В конце наших бесед я задала Жаку вопрос о том, как теперь, по прошествии лет, он оценивает преступление тех, кто отнял у него молодость и обрек его на такие долгие, такие тяжелые страдания. Можно ли отнести к нему это опошленное слово: прощение?
«Прежде всего скажу, что я же не пуп земли. Важно не то, что сделали со мной, а то, что сделали с миллионами моих товарищей по несчастью, прикованных к той же галере. Преступление, которое невозможно оправдать, – это поведение интеллектуалов в свободных странах, у которых были возможности получать информацию, оценить размах утопии, и которые для собственного удовольствия, желая продемонстрировать свой ум или свою мудрость, продолжали вовлекать других людей в свои химеры, толкать их на путь, ведущий только в выгребную яму, на путь, где уже потерпели крах столь многие. И конечно, у меня нет ненависти к людям, которые были обмануты, но потом признали свои заблуждения и раскаялись в них. Я ненавижу тех, кто не желал признать, что преступно было с их стороны толкать миллионы людей навстречу страданиям и гибели. Я часто думаю об этом ужасе, об этих миллионах загубленных жизней. Вспоминаю товарищей, так же как я готовых умереть за идеалы, которые невозможно было воплотить в жизнь, и заплативших за это так дорого. А все эти интеллектуалы, властители дум, так сказать, продолжали цепляться за свои грезы, за свой интеллектуальный комфорт и славить этот преступный режим!
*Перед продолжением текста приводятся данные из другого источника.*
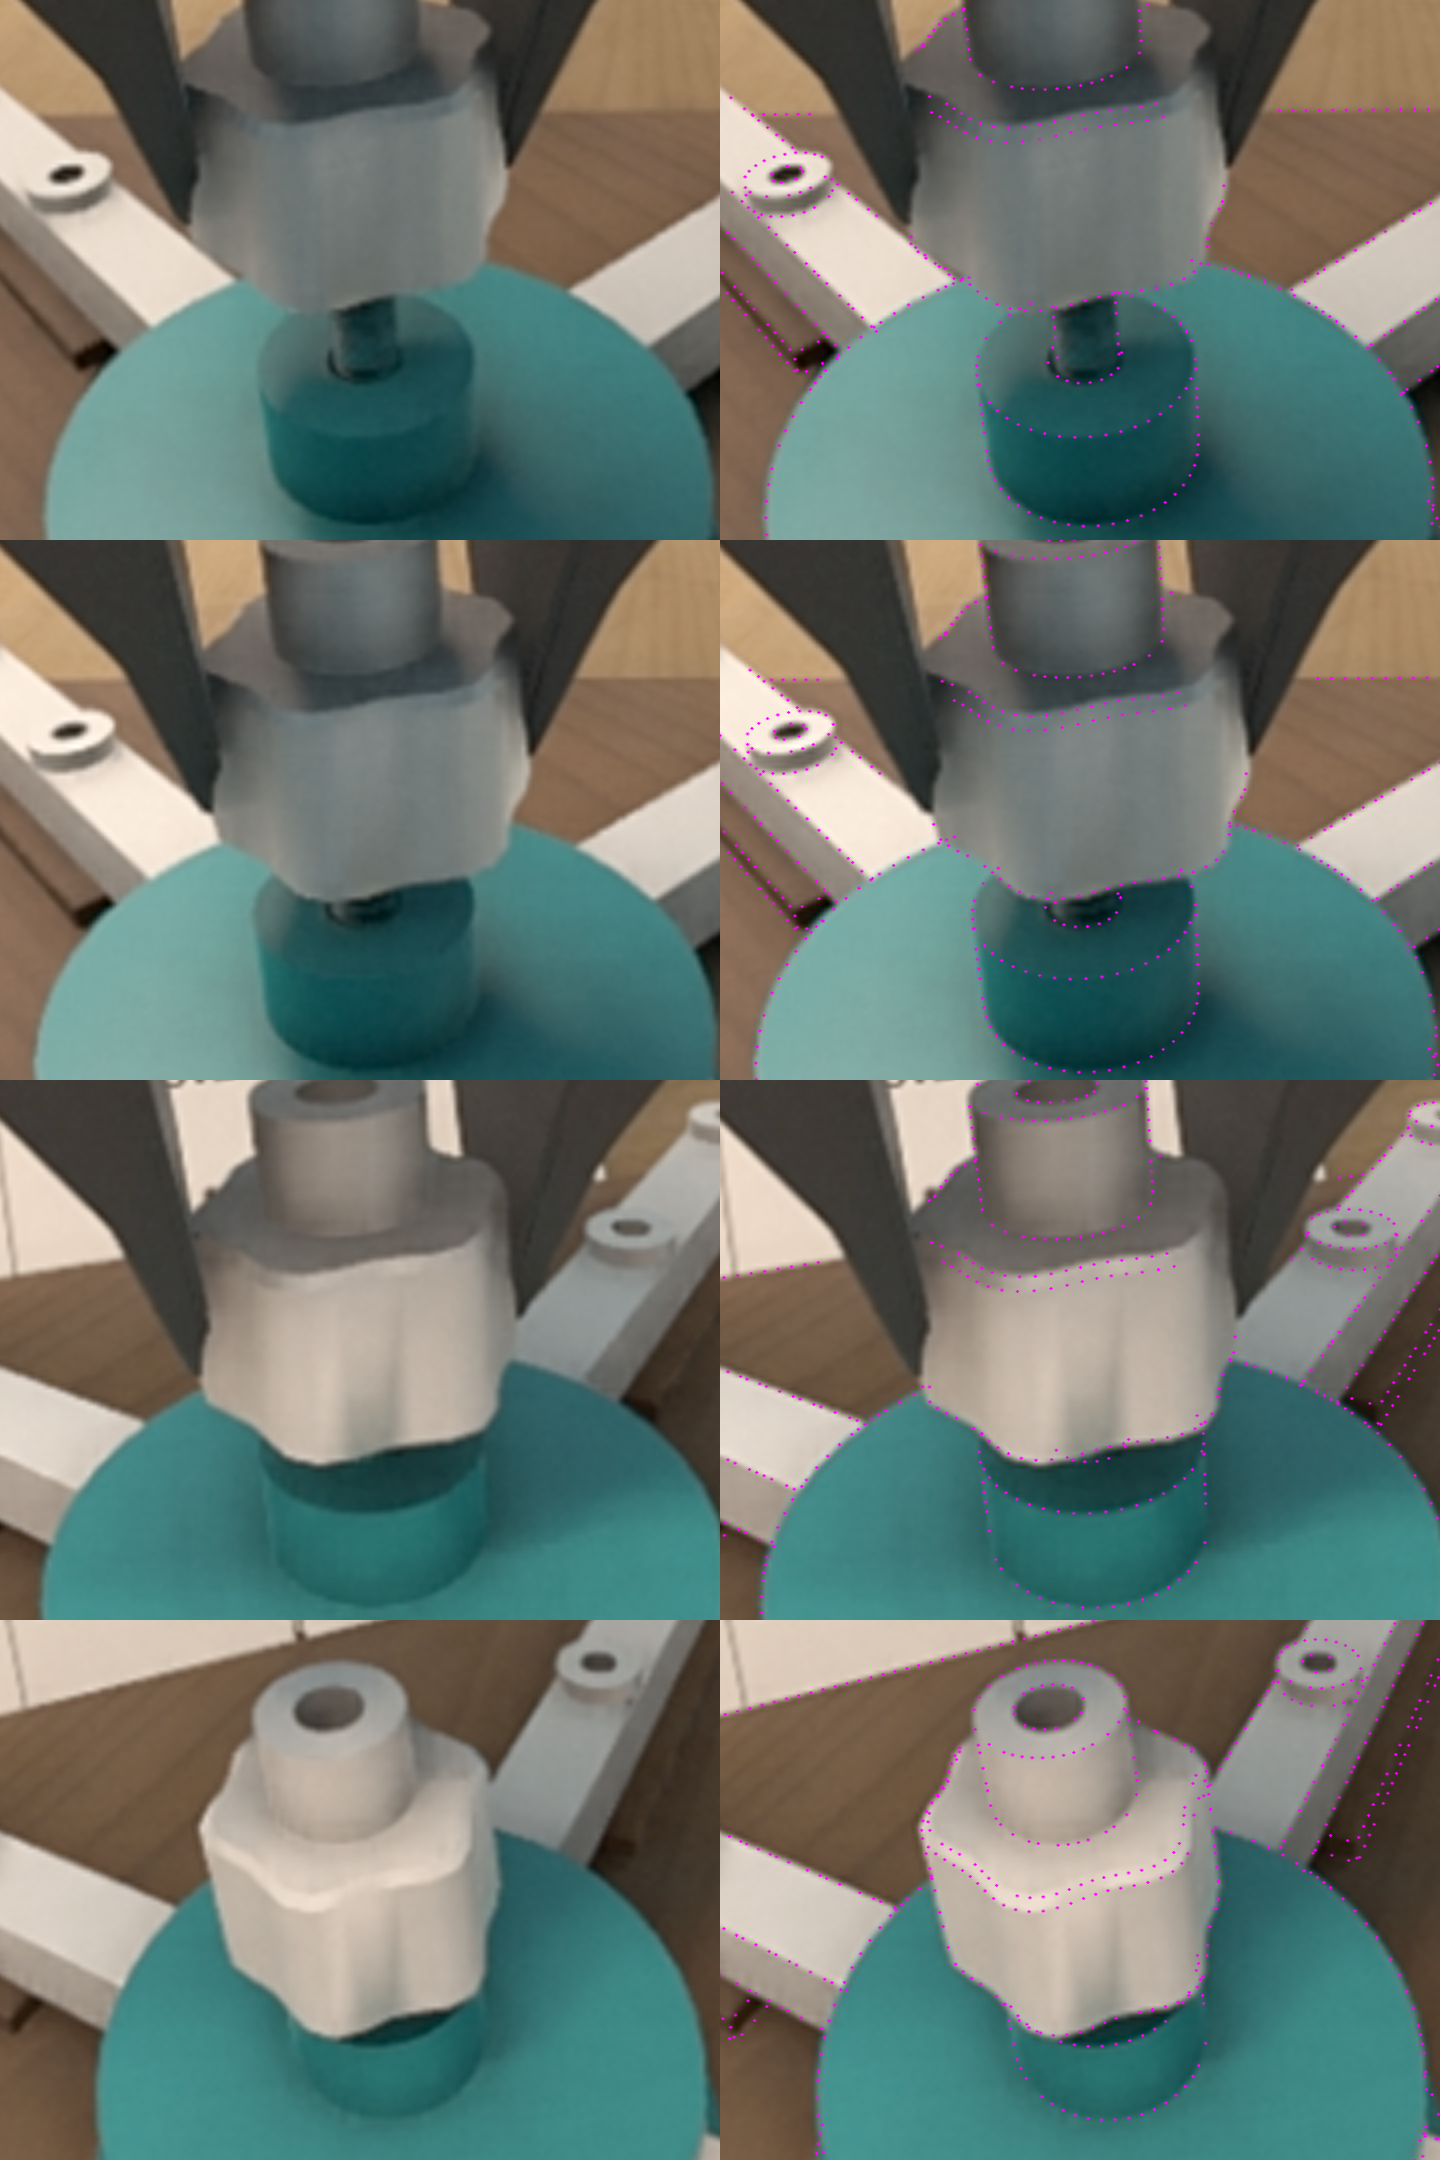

Кто за это отвечает? Прежде всего Ленин. Маркс меньше, поскольку не предвидел последствий. Но Ленин подписывал приказы: повесить столько-то крестьян… сотни, тысячи? Сталин лишь продолжил его дело. Но вообще под суд надо отдать советскую Коммунистическую партию, виновную в преступлениях против своего народа. Советский Союз судил в Нюрнберге нацистов, но он сам был виновен в преступлении. И в конечном счете в отличие от преступлений нацистов советские преступления так никогда и не были осуждены.
Что до парней, пытавших меня в Бутырках, или Олега П., или Франсуа П., которые меня предали, – нет, я бы не хотел им отомстить или чтобы их наказали. Я пережил трагедию, далеко выходящую за пределы моей или их жизни. Я был частью трагедии планетарного размаха, это не была ни моя личная драма, ни их. Теперь я понимаю, что если бы роль предателя не взял на себя Олег П., на его месте оказался бы кто-нибудь другой, возможно еще более близкий друг, потому что людей растлевала сама эта система. А не наоборот. А Сталин… Когда коммунисты стонут: “Меня обманул Сталин”, – хочется спросить: зачем же ты дал себя обмануть?